The debate between decay and interference went on for over a century! Indeed, it paralleled the debate in physics over the property of light. Is it a wave or a particle?
In physics, the debate was so important that Albert Einstein won the Nobel Prize for the solution. Einstein's solution was simple. Light was BOTH a wave and a particle. The picture above is reported by Phys.org to be the first photograph demonstrating light's dual properties.
Now in the psychological research, we have the first experimental evidence that forgetting may be caused by BOTH decay and interference.
In a clever experiment, published just this month, Talya Sadeh, Jason Ozubko, Gordon Winocur, and Morris Moscovitch found evidence for both interference and decay.
Their research appears to be inspired, at least partially, by neuroscience findings. Here's what the authors say:
"Two approaches have guided current thinking regarding the functional distinction between hippocampal and extrahippocampal memories. The first approach maintains that the hippocampus supports a mnemonic process termed recollection, whereas extrahippocampal structures, especially the perirhinal cortex, support a process termed familiarity... Recollection is a mnemonic process that involves reinstatement of memory traces within the context in which they were formed. Familiarity is a mnemonic process that manifests itself in the feeling that a studied item has been experienced, but without reinstating the original context." (p. 2)
To be clear, this was NOT a neuroscience experiment. They did not measure brain activity in any way. They measured behavioral findings only.
In their experiment, they had people engage in a word-recognition task and then gave them either (1) another word-learning task, (2) a short music task, or (3) a long music task. The first group's word-learning task was designed to create the most interference. The longer music task was designed to create the most decay (because it took longer).
The results of the experiment were consistent with the researcher's hypotheses. They claimed to have found evidence for both decay and interference.
Caveats
Every scientific experiment has caveats. Usually these are pointed out by the researchers themselves. Often, it takes an outside set of eyes to provide caveats.
Did the researchers prove, beyond the shadow of a doubt, that forgetting has two causes? Short answer: No! Did they produce some interesting findings? Maybe!
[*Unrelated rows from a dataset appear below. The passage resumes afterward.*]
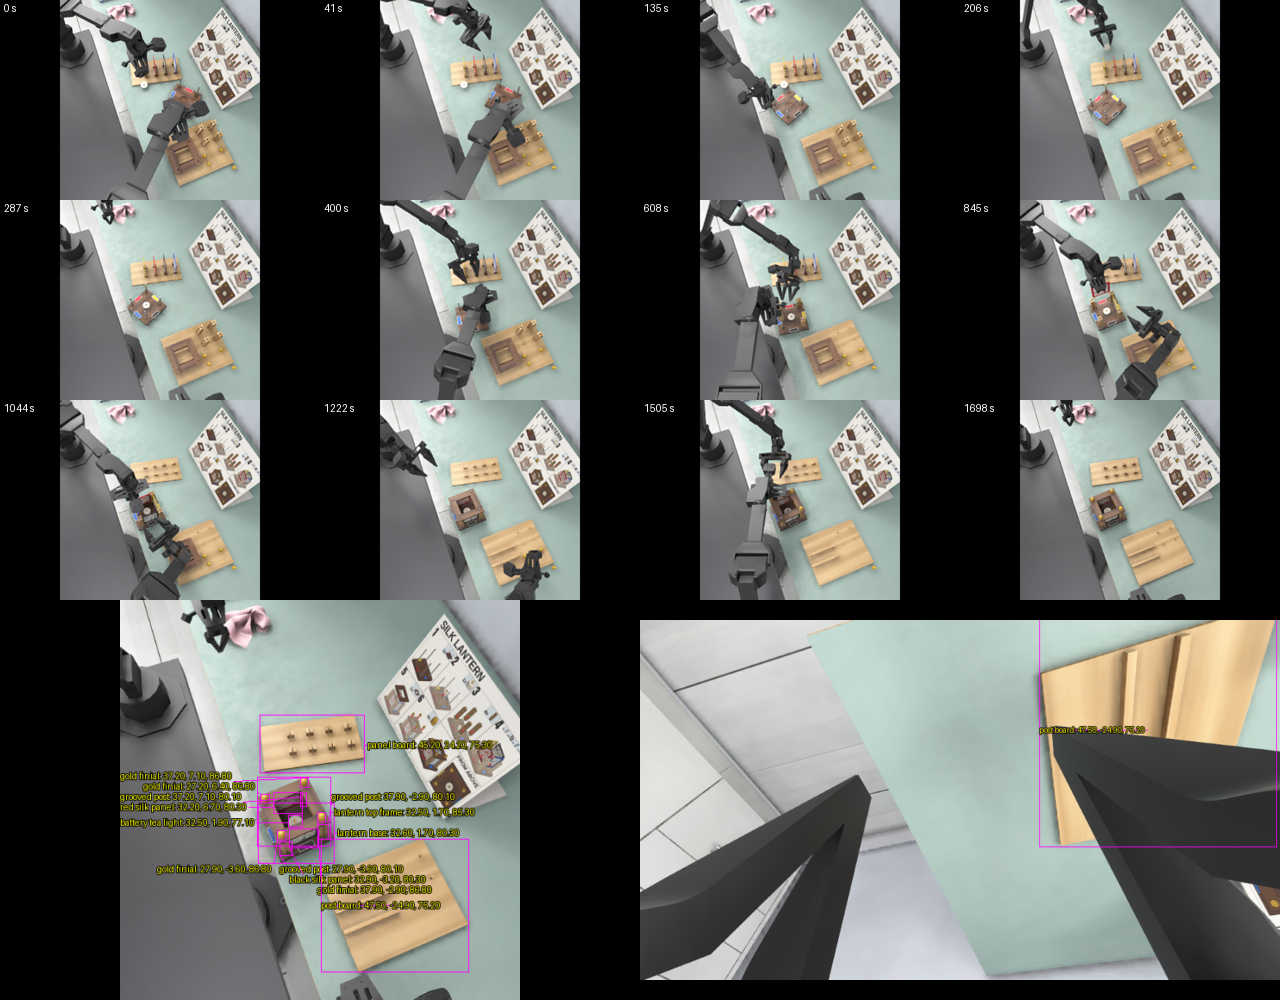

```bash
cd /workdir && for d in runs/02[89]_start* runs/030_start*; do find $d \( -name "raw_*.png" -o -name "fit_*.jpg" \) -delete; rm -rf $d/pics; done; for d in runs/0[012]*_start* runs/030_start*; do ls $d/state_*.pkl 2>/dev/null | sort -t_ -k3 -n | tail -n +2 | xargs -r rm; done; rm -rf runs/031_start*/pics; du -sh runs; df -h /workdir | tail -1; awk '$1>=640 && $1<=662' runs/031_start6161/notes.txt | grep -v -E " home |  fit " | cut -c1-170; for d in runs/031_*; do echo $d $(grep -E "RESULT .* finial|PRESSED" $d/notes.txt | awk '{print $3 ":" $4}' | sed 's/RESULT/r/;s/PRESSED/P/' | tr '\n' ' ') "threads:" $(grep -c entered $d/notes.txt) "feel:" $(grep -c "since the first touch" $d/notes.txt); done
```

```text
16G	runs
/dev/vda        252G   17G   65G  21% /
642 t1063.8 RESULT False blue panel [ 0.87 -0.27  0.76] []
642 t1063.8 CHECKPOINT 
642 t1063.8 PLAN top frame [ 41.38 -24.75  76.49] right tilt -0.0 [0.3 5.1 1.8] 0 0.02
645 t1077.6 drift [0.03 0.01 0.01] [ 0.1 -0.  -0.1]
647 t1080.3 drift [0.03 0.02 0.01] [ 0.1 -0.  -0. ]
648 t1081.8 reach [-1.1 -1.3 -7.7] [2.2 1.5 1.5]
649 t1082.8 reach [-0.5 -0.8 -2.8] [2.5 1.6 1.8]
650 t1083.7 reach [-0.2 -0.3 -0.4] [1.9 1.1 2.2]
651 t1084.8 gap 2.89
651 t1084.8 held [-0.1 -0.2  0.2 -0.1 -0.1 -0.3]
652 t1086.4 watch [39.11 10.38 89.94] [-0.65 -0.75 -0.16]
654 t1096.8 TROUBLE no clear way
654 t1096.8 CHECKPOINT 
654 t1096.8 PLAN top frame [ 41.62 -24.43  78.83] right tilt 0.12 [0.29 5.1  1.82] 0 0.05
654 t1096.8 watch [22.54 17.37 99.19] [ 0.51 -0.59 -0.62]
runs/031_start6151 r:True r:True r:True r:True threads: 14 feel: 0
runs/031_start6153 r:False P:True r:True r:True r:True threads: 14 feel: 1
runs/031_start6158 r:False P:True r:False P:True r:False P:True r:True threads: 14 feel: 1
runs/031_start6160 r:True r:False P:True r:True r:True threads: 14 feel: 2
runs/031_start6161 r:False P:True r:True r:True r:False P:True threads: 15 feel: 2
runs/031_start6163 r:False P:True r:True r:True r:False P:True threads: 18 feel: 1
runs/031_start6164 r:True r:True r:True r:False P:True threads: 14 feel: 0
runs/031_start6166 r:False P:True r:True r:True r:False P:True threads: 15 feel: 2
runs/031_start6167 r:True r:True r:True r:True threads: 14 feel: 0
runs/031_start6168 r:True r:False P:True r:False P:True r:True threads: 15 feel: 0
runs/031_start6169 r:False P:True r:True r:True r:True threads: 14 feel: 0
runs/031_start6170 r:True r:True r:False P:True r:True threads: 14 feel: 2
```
My big worry from a research-design perspective is that their manipulation distinguishing between recollection and familiarity is somewhat dubious, seemingly splitting hairs in the questions they ask the learners. My big worry from a practical learning-design perspective is that they are using words as learning materials. First, most important learning situations utilize more complicated materials. Second, words are associative by their very nature -- thus more likely to react to interference than typical learning materials. Third, the final "test" of learning was a recognition-memory task that involved learners determining whether they remembered seeing the words before -- again, not very relevant to practical learning situations.
Practical Ramifications for Learning Professionals
Since there are potential experimental-design issues, particularly from a practical standpoint, it would be an extremely dubious enterprise to draw practical ramifications. Let me be dubious then (because it's fun, not because it's wise). If the researchers are correct, that memories that are context-based are less likely to be subject to interference effects; we might want to follow the general recommendation -- often made today by research-focused learning experts -- to provide learners with realistic practice using stimuli that have contextual relevance. In short, teach "if situation--then action" rather than teaching isolated concepts. Of course, we didn't need this experiment to tell us that. There is a ton of relevant research to back this up. For example, see The Decisive Dozen research review.
Beyond the experimental results, the concepts of delay and interference are intriguing in and of themselves. We know people tend to slide down a forgetting curve. Perhaps from interference, perhaps from decay. Indeed, as the authors say, "it is important to note that interference and decay are inherently confounded."
Research
The experiment:
Sadeh, T., Ozubko, J. D., Winocur, G., & Moscovitch. M. (2016) Forgetting patterns differentiate between two forms of memory representation. Psychological Science OnlineFirst, published on May 6, 2016 as doi:10.1177/0956797616638307.
The research review:
Sadeh, T., Ozubko, J. D., Winocur, G., & Moscovitch, M. (2014). How we forget may depend on how we remember. Trends in Cognitive Sciences, 18, 26–36.